14 września kościół rzymsko-katolicki obchodził święto podwyższenia krzyża świętego. Zamyślona nad modlitewnikiem, klęczała w sali klasztorku przy ul. Chopina. W pewnym momencie przestała czytać, zdjęła okulary. Nie czuła się najlepiej ale kto by przypuszczał, że to już nadeszła jej godzina. Przecież jeszcze tak niedawno wypełniała swoje obowiązki . A jednak... Jedna z najbardziej charakterystycznych postaci Świnoujścia, od ponad 40 lat zakrystianka centralnej świątyni miasta – siostra Benwenuta odeszła z tego świata. Już jutro, we wtorek pożegnamy ją w kościele i na cmentarzu.

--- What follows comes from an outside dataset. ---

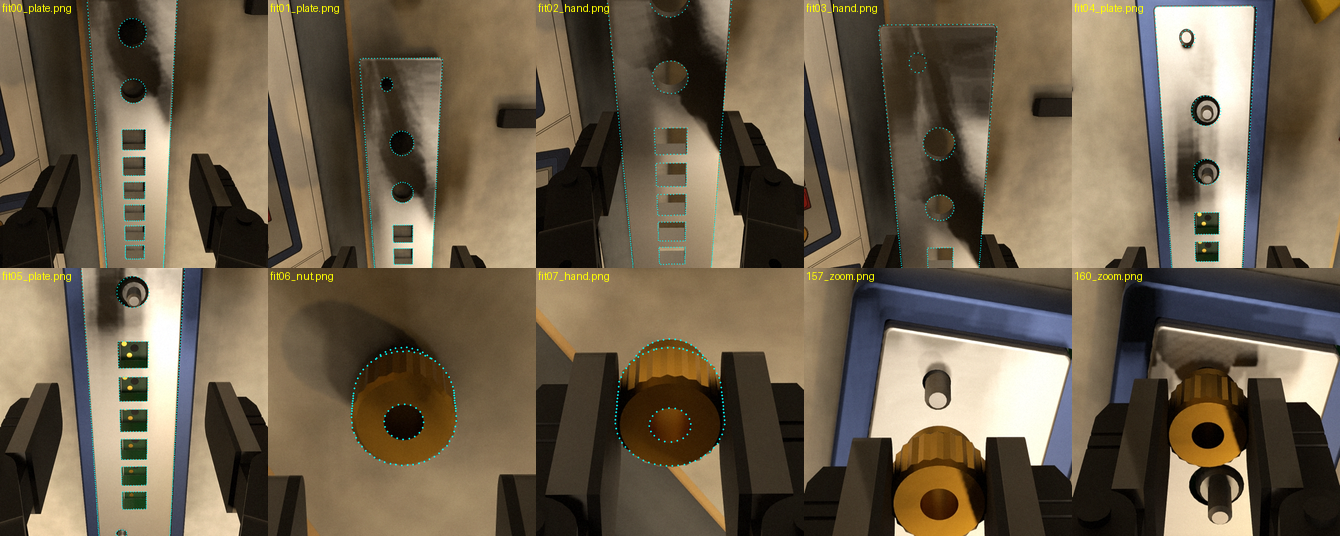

Miejsce jej ostatniej modlitwy pozostało do dziś w klasztorku jakby odeszła stąd tylko na chwilę. Jednak w tym właśnie miejscu słowo „wieczność” ma szczególną wymowę, tu specjalnie czuje się jego sens. Od chwili śmierci siostry, pozostałe zakonnice trwają na nieustannej modlitwie w jej intencji. Już w niedzielę, w kościele p.w. Chrystusa Króla odbyło się w jej intencji nabożeństwo różańcowe. W dokumentach klasztornych zachowały się informacje o życiowej drodze zmarłej. Dzięki uprzejmości siostry Bożeny możemy przekazać dziś mieszkańcom garść informacji o życiowej drodze zmarłej; Siostra Benwenuta, z domu - Matylda Pawlik urodziła się 10 marca 1933 roku w Kołomyji koło Raciborza. Była bardzo grzecznym i dobrym dzieckiem. Po skończeniu szkoły 07sierpnia 1950 roku wstąpiła do Zgromadzenia Sióstr Maryi Niepokalanej gdzie 07 października 1951 r. wstąpiła do Nowicjatu, a 07 września 1958 roku złożyła Bogu śluby wieczyste.W latach 1953 - 1970 pracowała jako wychowawczyni w żłobku w Bardo, dwalata 1954-56 przebywała w Otorowie i pracowała jako krawcowa w czasie wywózki sióstr przez władze socjalistyczne, następnie pracowała wśród chorych i niepełnosprawnych chłopców w Nysie, później wśród małych chorych dzieci w Jaszkotlu i Piszkowicach.
Kariera pracy w zakrystii w domu Bożym zaczęła się w jej życiu w Henrykowie koło Wrocławia gdzie pracowała w latach 1970 -71. Siostra Benwenuta przybyła do Świnoujścia i od 01 listopada 1971r.rozpoczęła pracę zakrystianki w parafii Chrystusa Króla i z dwuletnią przerwą w latach 01.09.2000 do 28.02.2002 gdzie pracowała w Wygancicach jako zakrystianka i pomoc w domu zakonnym. Do końca swego życia służyła Bogu, księżom i ludziom w naszym Świnoujściu. Była bardzo solidna i sumienna w pracy. Bardzo dbała o wystrój kościoła i dekoracje. Troszczyła się też o otoczenie kościoła i nasz cmentarz. Dopóki miała siłę jeździła na rowerze i była takim znakiem świnoujskim przez ponad 40lat. Zawsze była bardzo wdzięczna za każdą okazywaną jej pomoc. Często wspominała ciężką pracę jaką wykonywała jako młoda siostra wśród dużych chorych chłopców w Nysie, których musiała przenosić i pielęgnować.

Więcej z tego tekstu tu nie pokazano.